И тут одна за другой к голосу вожака начали вплетаться голоса отдельных собак. Сначала низкие, хрипловатые завывания старых кобелей и сук, затем сильные, матерые зрелых псов.
А уж за ними звонкие голоса исторгли из своих пастей юные кобелята и сучки, и в самом конце отрывистое тявканье щенков растеклось по густеющему звуковому лучу, направленному на сияющую в небе Луну.
Морды с раскрытыми пастями были обращены вверх, и собачьи взоры прикованы к светлому холодному диску, откуда на землю изливалась стужа вечности.

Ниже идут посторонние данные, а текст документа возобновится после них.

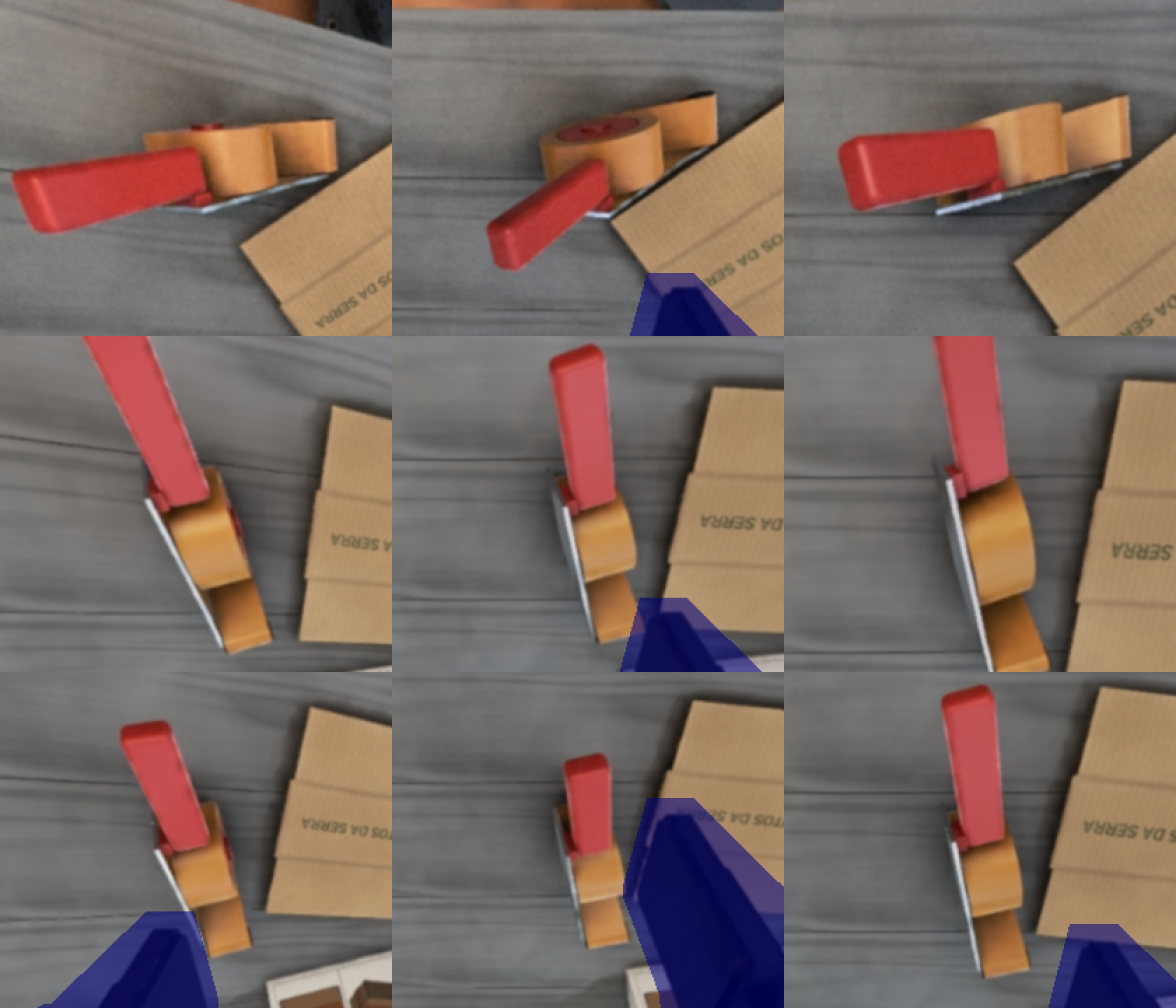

Все тундровое пространство от горных отрогов Хребта до Морского побережья наливалось космической музыкой собачьего воя.
Создавалось впечатление, что вместе со стаей выли дальние и ближние собаки, жители холодных стран и обитатели жаркого юга, где никогда не замерзает море и снег лежит только на вершинах высочайших гор.
Собачий вой то затихал, почти умолкал, вдруг снова обретал силу и напряженность и заново обрушивался на притихшую Землю, заполняя все вокруг, не оставляя места никакому иному звуку. Быть может, для несобачьего населения земли это был просто собачий вой, но для тех, кто совершал священное Лунное Песнопение, он был полон смысла.
Идущие на четырех ногах,
Затаившиеся в ледяных и в каменных пещерах,
Слушайте наш голос!
Молодой кобелек, только что вышедший из щенячьего возраста, выл вместе со всеми, подняв морду к Луне. Собственный вой, усиленный звуками других собак, приподнимал его над Землей, и кобельку казалось, что он парит над заснеженным простором, приближается к Луне. И что-то все-таки отличало его от остальных собак. Быть может, особый блеск его глаз, гладкость темной шерсти, необычный тембр голоса и, самое главное, ярко выраженное стремление приблизиться к краю единственного ночного светила на небе и вкусить его.
Но это случалось только на самой сильной ноте воя, когда звуковая волна подхватывала всю стаю. Кобелек старался изо всех сил. Он исторгал из себя звук такой силы, что уже сам не слышал его, и мог судить о его мощи только по тому, как он стремительно приближался к лунному светлому кругу, чувствуя нарастающее неодолимое желание ухватить зубами блестящий край. Наконец это ему удалось. К удивлению, вкус Луны оказался пресным и прохладным, как тающий на весеннем Солнце снег. Вместе с проглоченным лунным куском кобелек почувствовал, как меняется что-то внутри его, словно в его шкуру внедряется иное существо.
Согласно старинным преданиям, вкусившие Луну становятся избранными, они обретают необыкновенные способности, которых нет у простых собак: они могут понимать всех животных, от крохотных комаров до морских великанов — китов. В одно мгновение превращаются в других животных. Даже в людей. Но в превращении в человека таилась какая-то опасность.
Вой слабел. На восточной половине неба появилась красная полоса, и по мере ее усиления слабел и затихал собачий вой.
Дневной рассвет в полярную ночь на какое-то время побеждает синюю мглу, возникает очерченный дальними остроконечными хребтами горизонт, лишь остаются залитые непробиваемой темнотой и заполненные до краев стужей долины, похожие на незаживающие, глубокие царапины на покрытой плотными снегами земной поверхности.